>>127076It's hard for you. I'm sorry it's hard for you. Sometimes things are hard and we need someone to struggle with us because then it doesn't feel like we've failed, it just feels like things are hard right now. Things are hard for me too, not in the same way, but I'm not in a good way at the moment and I hate cleaning too.
Your daughter is kindergarten age; it will be work but you can teach her some basic chores to help you out around the house. As she gets older she'll be able to help out more. I guess you could live your life for your daughter. Get her to try in school. Tell her you didn't and you wish you could've, how important an education is so she doesn't end up optionless. It's what my parents told me, and even though they were clueless about how bad things were going to get, I tried in school and I have options and I'm glad I tried in school if only because it means I don't need to worry about money now. I still worry about money, but it's a middle-class worry. I don't worry about money the way they used to worry about money, money as the progenitor of arguments. Money as an either/or. Either we have dinner or new shoes, so I better bear with these broken shoes. I'm glad to be out of that struggle, but I think being poor taught me a lot about resourcefulness, and how far you could stretch everything you had. When I was a child I found duct tape on the ground while walking to school, and I treasured it like gold. When you're poor, small things bring you great excitement and joy. I hope she loved the beach, it would've been nice.

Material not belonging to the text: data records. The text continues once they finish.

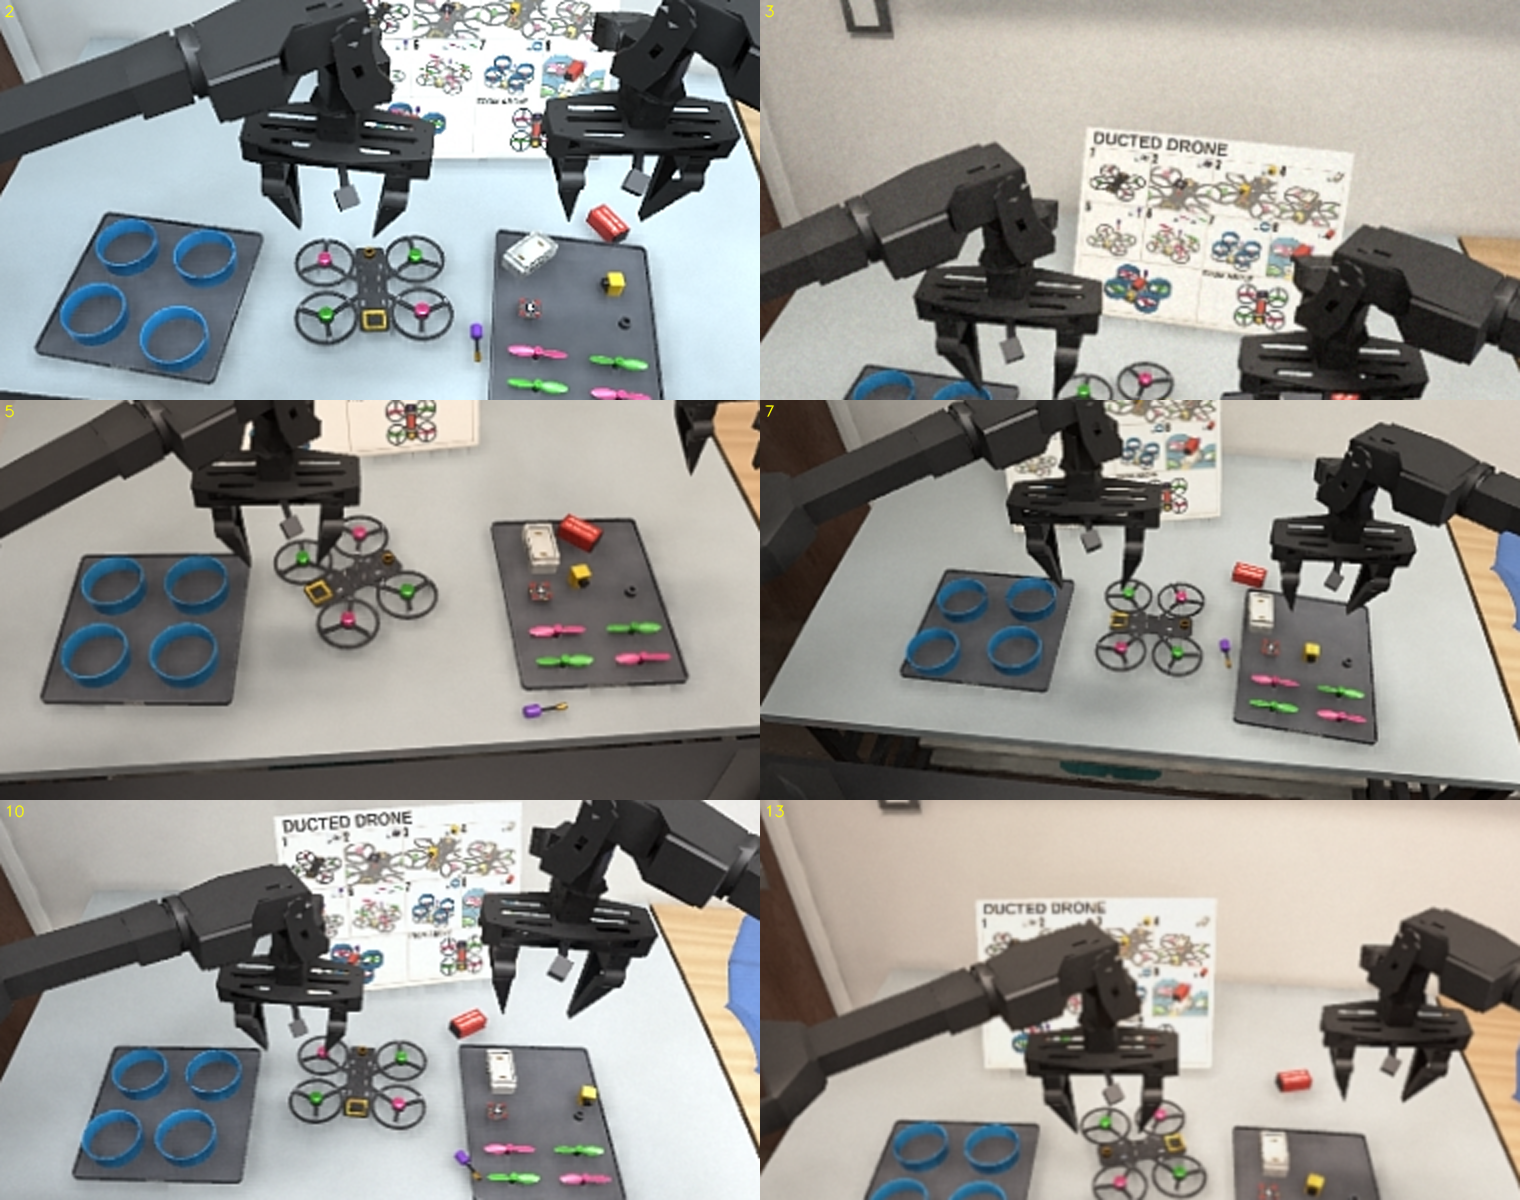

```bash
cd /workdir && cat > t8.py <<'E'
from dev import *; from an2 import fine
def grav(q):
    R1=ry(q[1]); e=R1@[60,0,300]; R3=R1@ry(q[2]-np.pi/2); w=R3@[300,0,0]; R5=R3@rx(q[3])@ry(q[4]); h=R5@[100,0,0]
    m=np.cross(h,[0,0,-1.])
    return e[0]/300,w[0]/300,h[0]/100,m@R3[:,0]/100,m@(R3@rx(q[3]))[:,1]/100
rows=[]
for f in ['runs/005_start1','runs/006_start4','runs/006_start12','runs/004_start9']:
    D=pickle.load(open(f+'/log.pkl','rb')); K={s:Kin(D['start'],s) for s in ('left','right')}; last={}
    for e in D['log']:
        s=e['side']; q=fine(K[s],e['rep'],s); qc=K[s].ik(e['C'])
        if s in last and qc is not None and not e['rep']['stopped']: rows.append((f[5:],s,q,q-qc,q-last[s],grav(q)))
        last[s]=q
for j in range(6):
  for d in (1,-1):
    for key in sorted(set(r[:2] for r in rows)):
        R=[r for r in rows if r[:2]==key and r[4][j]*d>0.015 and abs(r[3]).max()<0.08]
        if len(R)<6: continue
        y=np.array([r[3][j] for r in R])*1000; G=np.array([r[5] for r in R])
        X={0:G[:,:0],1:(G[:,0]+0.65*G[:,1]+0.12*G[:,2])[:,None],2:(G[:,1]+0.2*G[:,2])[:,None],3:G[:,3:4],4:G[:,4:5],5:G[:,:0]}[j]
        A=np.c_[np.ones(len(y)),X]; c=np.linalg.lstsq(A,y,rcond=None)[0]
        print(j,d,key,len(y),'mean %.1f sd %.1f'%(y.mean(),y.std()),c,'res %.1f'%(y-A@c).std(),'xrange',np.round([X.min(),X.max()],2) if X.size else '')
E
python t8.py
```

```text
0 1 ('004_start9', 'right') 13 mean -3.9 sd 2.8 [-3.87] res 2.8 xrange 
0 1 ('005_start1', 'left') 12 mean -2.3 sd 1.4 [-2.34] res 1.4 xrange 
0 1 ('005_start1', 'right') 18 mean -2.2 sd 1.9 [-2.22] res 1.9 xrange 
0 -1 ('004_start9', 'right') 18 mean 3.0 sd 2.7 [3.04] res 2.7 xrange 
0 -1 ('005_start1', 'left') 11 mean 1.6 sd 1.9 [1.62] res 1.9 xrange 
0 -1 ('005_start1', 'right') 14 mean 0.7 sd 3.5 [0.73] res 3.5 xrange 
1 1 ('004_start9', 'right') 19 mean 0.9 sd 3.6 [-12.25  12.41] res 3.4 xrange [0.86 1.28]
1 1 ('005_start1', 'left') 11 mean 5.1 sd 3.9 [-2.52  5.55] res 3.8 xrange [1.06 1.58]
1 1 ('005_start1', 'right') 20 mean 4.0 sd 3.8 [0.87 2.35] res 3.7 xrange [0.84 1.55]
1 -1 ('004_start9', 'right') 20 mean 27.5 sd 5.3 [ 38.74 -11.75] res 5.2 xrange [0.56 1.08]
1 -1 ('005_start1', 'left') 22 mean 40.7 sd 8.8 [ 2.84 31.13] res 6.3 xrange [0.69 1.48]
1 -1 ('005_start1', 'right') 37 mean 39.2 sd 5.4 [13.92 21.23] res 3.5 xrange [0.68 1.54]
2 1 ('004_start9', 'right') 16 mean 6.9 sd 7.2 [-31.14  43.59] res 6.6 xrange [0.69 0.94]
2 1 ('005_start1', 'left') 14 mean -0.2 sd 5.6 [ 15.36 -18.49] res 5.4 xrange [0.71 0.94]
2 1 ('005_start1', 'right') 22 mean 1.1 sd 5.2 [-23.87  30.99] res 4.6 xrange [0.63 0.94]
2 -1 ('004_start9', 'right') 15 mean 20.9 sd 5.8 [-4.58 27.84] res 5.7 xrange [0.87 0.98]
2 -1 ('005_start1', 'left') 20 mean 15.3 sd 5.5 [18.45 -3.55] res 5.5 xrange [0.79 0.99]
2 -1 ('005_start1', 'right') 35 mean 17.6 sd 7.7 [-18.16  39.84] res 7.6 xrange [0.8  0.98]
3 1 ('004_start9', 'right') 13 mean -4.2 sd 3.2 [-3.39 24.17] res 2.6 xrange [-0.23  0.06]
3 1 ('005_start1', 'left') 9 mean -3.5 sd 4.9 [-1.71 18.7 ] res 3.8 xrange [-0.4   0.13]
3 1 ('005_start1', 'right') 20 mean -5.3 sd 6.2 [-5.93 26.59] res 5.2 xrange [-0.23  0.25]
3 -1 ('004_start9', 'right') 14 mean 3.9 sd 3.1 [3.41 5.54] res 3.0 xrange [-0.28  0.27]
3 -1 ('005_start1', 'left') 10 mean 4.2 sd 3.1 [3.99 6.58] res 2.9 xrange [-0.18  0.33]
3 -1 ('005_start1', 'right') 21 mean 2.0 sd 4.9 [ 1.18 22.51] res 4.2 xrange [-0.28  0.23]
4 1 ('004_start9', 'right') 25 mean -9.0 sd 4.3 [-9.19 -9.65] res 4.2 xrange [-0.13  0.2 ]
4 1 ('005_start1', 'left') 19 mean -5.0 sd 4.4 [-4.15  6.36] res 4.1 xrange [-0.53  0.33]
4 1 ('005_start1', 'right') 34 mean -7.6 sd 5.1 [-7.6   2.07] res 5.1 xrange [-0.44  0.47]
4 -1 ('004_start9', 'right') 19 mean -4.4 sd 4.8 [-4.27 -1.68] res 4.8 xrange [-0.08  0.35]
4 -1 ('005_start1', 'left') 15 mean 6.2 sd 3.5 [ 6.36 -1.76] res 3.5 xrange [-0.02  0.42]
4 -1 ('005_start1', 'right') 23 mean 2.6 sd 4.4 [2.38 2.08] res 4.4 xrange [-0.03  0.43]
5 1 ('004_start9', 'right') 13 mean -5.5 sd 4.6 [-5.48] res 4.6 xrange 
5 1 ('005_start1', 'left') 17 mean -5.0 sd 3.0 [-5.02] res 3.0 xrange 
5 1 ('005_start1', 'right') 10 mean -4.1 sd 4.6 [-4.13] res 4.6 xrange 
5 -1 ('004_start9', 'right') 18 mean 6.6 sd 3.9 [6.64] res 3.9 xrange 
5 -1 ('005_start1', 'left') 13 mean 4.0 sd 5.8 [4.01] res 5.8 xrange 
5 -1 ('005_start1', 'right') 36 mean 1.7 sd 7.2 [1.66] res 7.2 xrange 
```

Don't live through your daughter though (harder than it looks). Live for her. I don't have a child, I hope to have one some day, but I imagine I could love my child so much that I'd do anything to make their life better than mine. Maybe I'm wrong. Maybe I'd love that child and even if I couldn't do much for them, I'd try tell them all of my mistakes, and I'd try guide them away from those mistakes. I know it's futile; we learn through failure. I wouldn't force my child to get a job, I think school is a full-time job as is. I think I'd love my child so much I'd find a way to make things happen. A child deserves a chance, but I'm not American so I don't know how much opportunity the land of opportunity still proffers. I don't have a child so I don't know what it's like to have a child.